High school and my older adopted child


Marilyn Brulhart
Focus on Adoption magazine

Gayla was adopted from Russia at age 11. Here, Gayla's mom describes how the family navigated teh academic challenges of high school.

Galya spent three solid years at elementary school and, though she was older than her friends and classmates, she neither felt nor behaved out of place. How would the move to high school go?

When it came to thinking about high school, my initial thought was to enrol her in a mini-school program. I felt the smaller format would give her the individual attention she needed. Galya wrote intake exams for two such programs, but wasn’t admitted to either one. In the end, she was accepted at an excellent school, but a very large one. If I had known then what I know now, I would have looked harder for a small alternative program.

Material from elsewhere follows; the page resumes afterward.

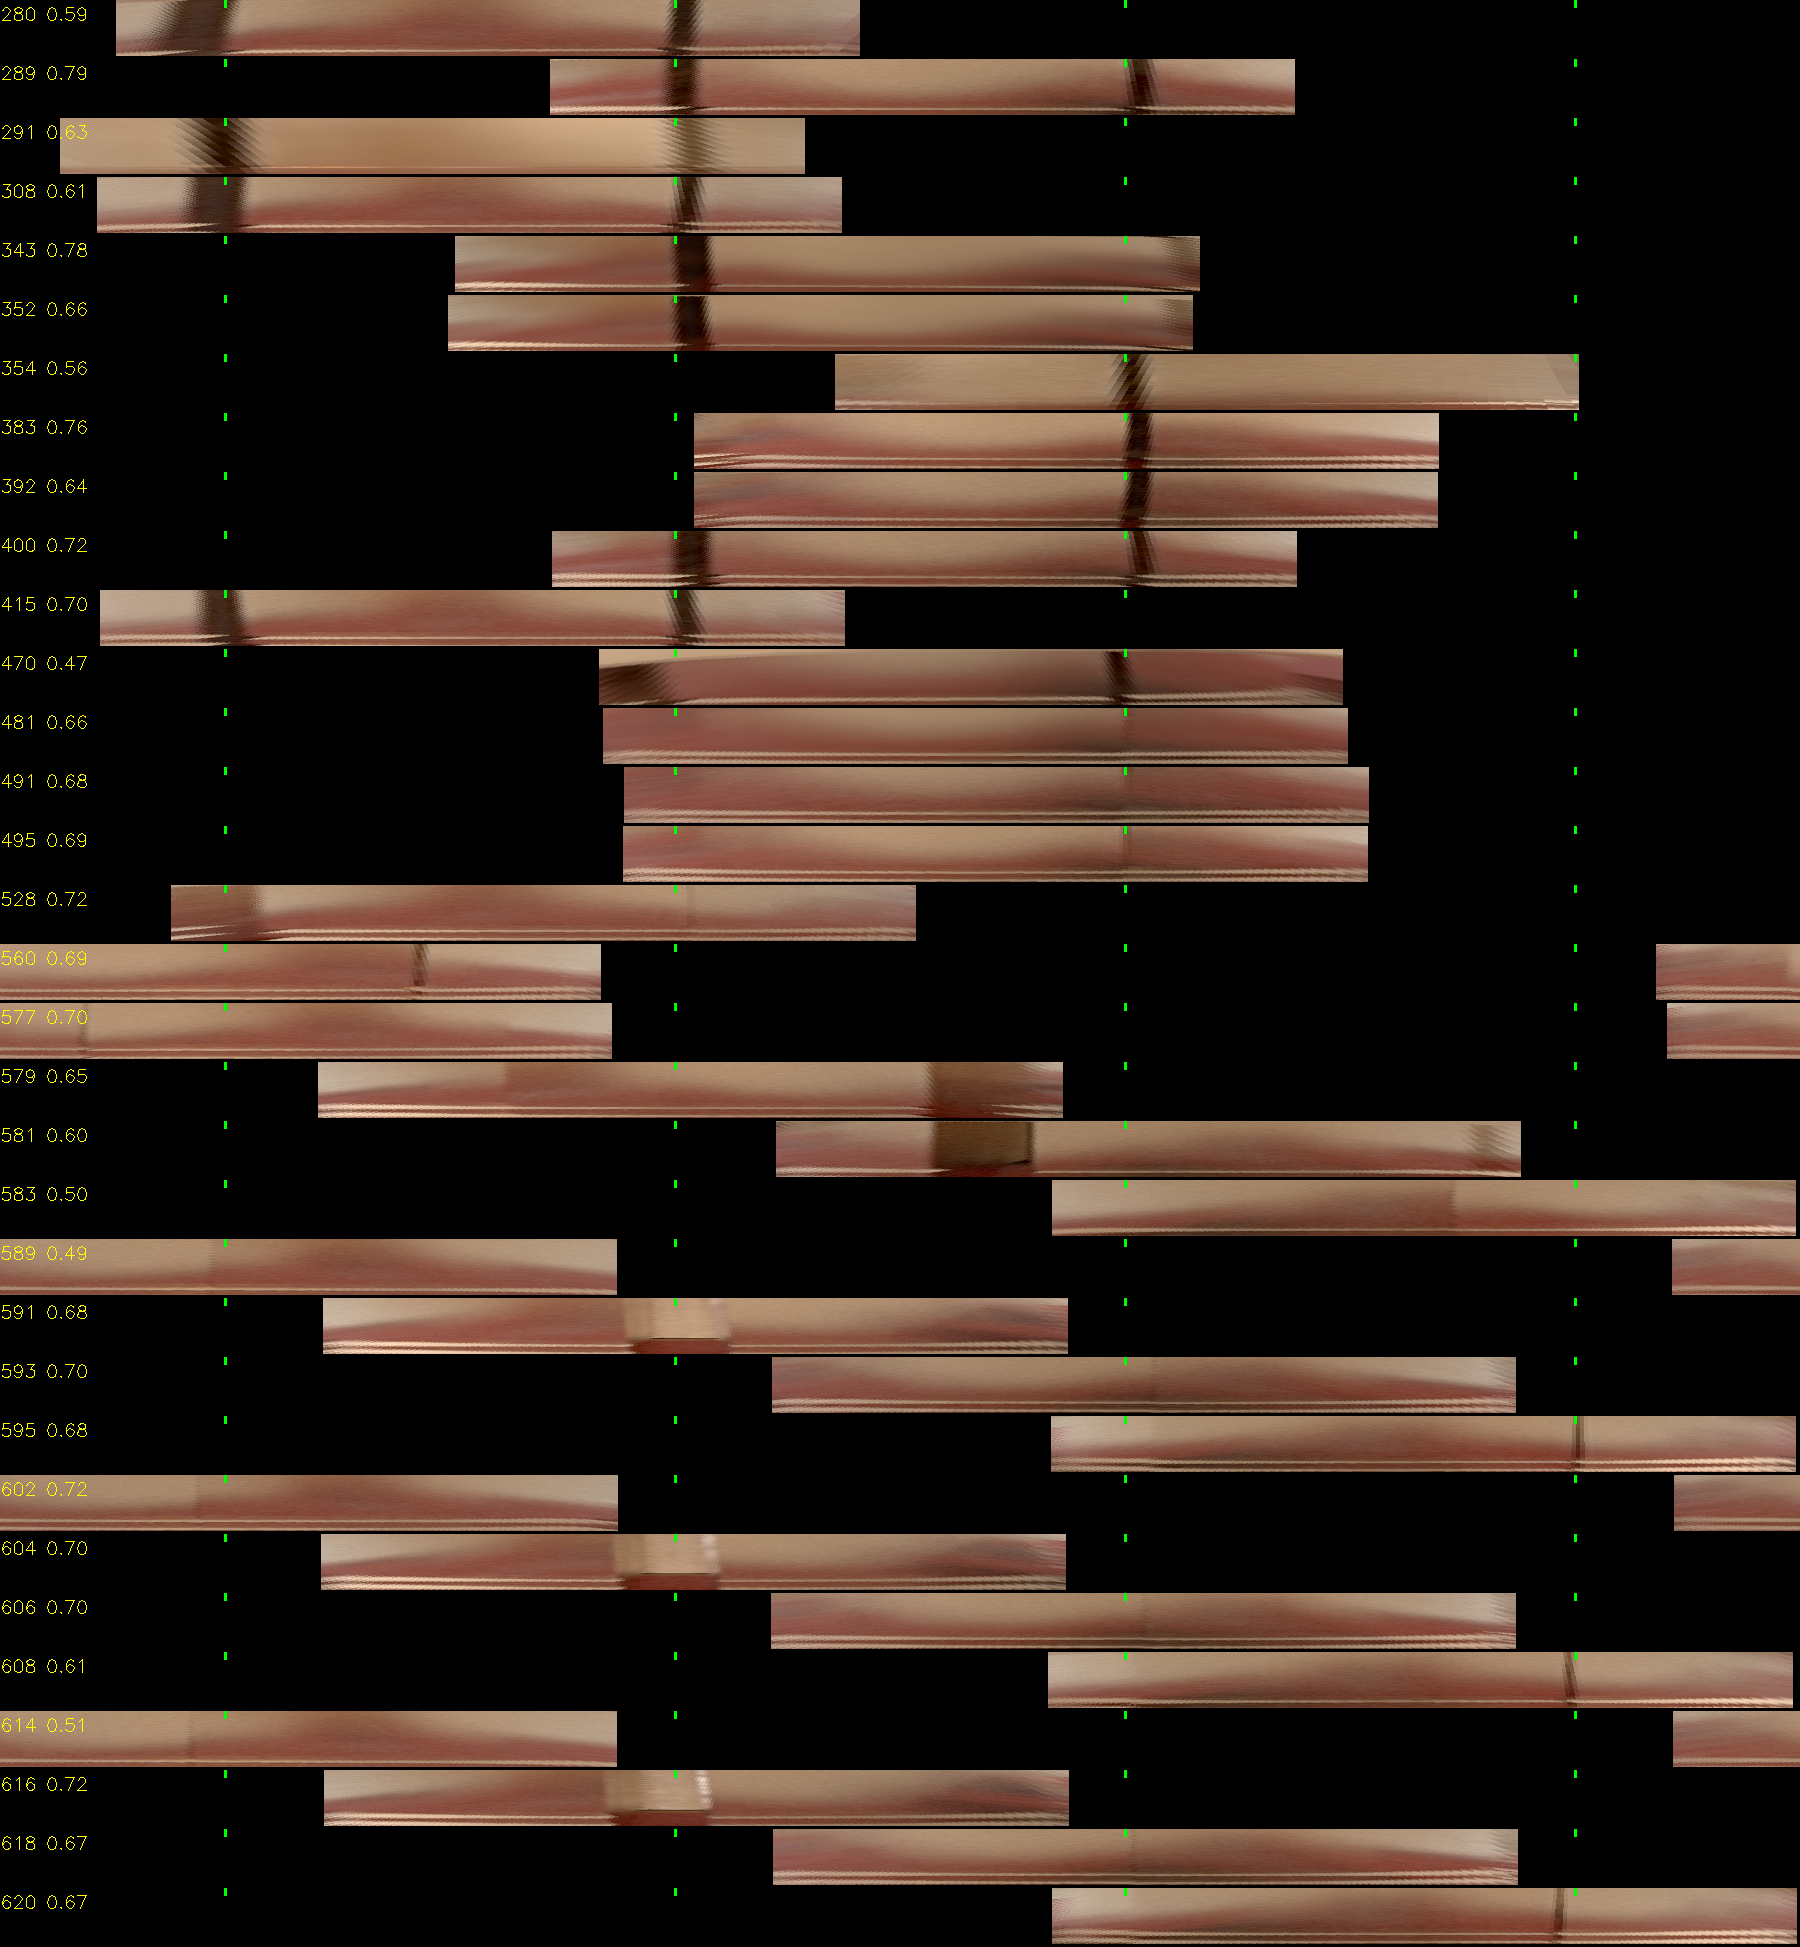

Any child with attachment issues, as I have learned from Dr. Gordon Neufeld, needs as intimate an educational setting as possible. Galya can, if motivated, learn well in the classroom and on her own; she can achieve stellar grades on assignments which she can complete in her own time, in a familiar classroom or at home. However, in exam situations she has much more difficulty demonstrating what she knows. As a result, her grades in high school were not what they could have been. Raging hormones and social distractions played their part too, but there were moments when it was obvious she was keen to do well.

Several of those moments occurred at home with her math or biology tutors, whom I had chosen carefully for their engaging personalities and systematic approaches. With her head bent, listening and concentrating so hard you could almost hear it, this was a child who wanted to learn. Meanwhile, a typical comment on report cards was “Not working to potential.” What better way to protect oneself from failure than by not trying? These polar opposite attitudes and behaviours must have been exhausting for her.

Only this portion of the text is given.